An enterprise project is eligible for a refund of, among other taxes, state sales and use taxes related to the number of jobs allocated to the enterprise project by the Department. See id.

2303.407, .504(a)(1) (Vernon Supp. 2002); Tex. Tax Code Ann. 151.429(a)-(c) (Vernon 2002). When the Department designates a business as an enterprise project, section 2303.407 of the Act directs the Department to "allocate to the project the maximum number of new permanent jobs or retained jobs eligible to be included in a computation of a tax refund for the project[,]" not exceeding the lesser of "250 or a number equal to 110 percent of the number of anticipated new permanent jobs or retained jobs." Tex. Gov't Code Ann. 2303.407 (Vernon Supp. 2002).

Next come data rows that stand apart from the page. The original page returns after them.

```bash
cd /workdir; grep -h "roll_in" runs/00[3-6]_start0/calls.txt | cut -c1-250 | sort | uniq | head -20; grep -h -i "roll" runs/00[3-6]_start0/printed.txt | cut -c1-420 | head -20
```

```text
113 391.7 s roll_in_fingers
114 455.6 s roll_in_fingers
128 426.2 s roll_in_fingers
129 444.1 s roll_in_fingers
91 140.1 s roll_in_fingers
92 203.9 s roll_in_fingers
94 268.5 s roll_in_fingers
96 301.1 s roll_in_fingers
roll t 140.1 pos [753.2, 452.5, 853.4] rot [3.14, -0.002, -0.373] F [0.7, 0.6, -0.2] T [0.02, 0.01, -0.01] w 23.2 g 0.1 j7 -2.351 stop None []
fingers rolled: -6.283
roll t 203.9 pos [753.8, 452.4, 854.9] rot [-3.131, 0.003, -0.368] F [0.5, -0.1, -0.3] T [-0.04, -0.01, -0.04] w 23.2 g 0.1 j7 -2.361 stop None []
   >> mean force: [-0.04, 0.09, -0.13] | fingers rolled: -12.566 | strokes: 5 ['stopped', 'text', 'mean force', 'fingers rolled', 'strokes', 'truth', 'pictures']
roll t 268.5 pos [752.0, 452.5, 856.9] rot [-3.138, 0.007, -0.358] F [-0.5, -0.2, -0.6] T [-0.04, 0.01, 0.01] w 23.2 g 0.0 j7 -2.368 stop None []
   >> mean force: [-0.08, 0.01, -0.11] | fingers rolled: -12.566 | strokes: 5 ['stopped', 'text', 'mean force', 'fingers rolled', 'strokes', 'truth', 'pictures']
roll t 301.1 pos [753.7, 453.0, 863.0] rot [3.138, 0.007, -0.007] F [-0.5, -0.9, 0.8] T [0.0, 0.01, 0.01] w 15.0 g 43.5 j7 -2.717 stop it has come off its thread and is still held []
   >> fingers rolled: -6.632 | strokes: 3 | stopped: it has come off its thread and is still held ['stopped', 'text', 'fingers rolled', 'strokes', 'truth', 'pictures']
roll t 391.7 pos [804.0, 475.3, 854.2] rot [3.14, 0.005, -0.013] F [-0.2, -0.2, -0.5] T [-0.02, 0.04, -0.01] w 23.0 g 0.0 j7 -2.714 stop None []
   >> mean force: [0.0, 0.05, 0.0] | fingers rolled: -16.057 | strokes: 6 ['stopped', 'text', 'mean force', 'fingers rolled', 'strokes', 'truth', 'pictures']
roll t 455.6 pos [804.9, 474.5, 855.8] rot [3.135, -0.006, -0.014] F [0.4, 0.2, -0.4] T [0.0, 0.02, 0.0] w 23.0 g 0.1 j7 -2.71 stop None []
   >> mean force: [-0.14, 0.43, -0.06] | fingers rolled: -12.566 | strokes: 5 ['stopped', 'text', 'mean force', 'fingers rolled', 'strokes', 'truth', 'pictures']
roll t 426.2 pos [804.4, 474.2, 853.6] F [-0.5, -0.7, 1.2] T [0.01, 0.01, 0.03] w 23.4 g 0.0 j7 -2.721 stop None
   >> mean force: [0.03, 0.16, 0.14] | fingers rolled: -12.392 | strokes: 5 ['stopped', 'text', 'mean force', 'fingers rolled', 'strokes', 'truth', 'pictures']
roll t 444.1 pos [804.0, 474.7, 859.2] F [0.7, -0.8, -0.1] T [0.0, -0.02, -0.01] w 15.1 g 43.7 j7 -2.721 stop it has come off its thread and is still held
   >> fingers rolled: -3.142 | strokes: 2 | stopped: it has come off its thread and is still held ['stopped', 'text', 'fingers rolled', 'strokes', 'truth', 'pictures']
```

Turning to section 151.429 of the Tax Code, subsection (a) provides that an enterprise project is eligible for refunds of sales and use taxes on purchases of certain property and services. See Tex. Tax Code Ann. 151.429(a) (Vernon 2002). And subsection (b) provides that "an enterprise project qualifies for a refund of taxes under this section [151.429] of $5,000 for each new permanent job or job that has been retained by the enterprise project for a qualified employee." Id. 151.429(b). Finally, subsection (c) limits the total tax refund that an enterprise project may apply for and receive as follows:

The total amount of tax refund that an enterprise project may apply for in a state fiscal year may not exceed $250,000. If an enterprise project qualifies in a state fiscal year for a refund of taxes in an amount in excess of the limitation provided by this subsection, it may apply for a refund of those taxes in a subsequent year, subject to the $250,000 limitation for each year. However, an enterprise project may not apply for a refund under this section after the end of the state fiscal year immediately following the state fiscal year in which the enterprise project's designation as an enterprise project expires or is removed. The total amount that may be refunded to an enterprise project under this section may not exceed the amount determined by multiplying $250,000 by the number of state fiscal years during which the enterprise project created one or more jobs for qualified employees.

Id. 151.429(c).

In sum, under the Act, an enterprise project may not be allocated more than 250 jobs for the purposes of a tax refund. Under the Tax Code, an enterprise project is eligible for a $5,000 sales and use tax refund for each job created or retained. However, an enterprise project may not apply for a total tax refund of more than $250,000 in a fiscal year; if the enterprise project qualifies for more, it may apply for a refund of those taxes in subsequent years before the expiration of the five-year designation period. But it may not receive a total sales tax refund of more than $1,250,000 ($250,000 x 5 years) over the five-year period of designation as an enterprise project.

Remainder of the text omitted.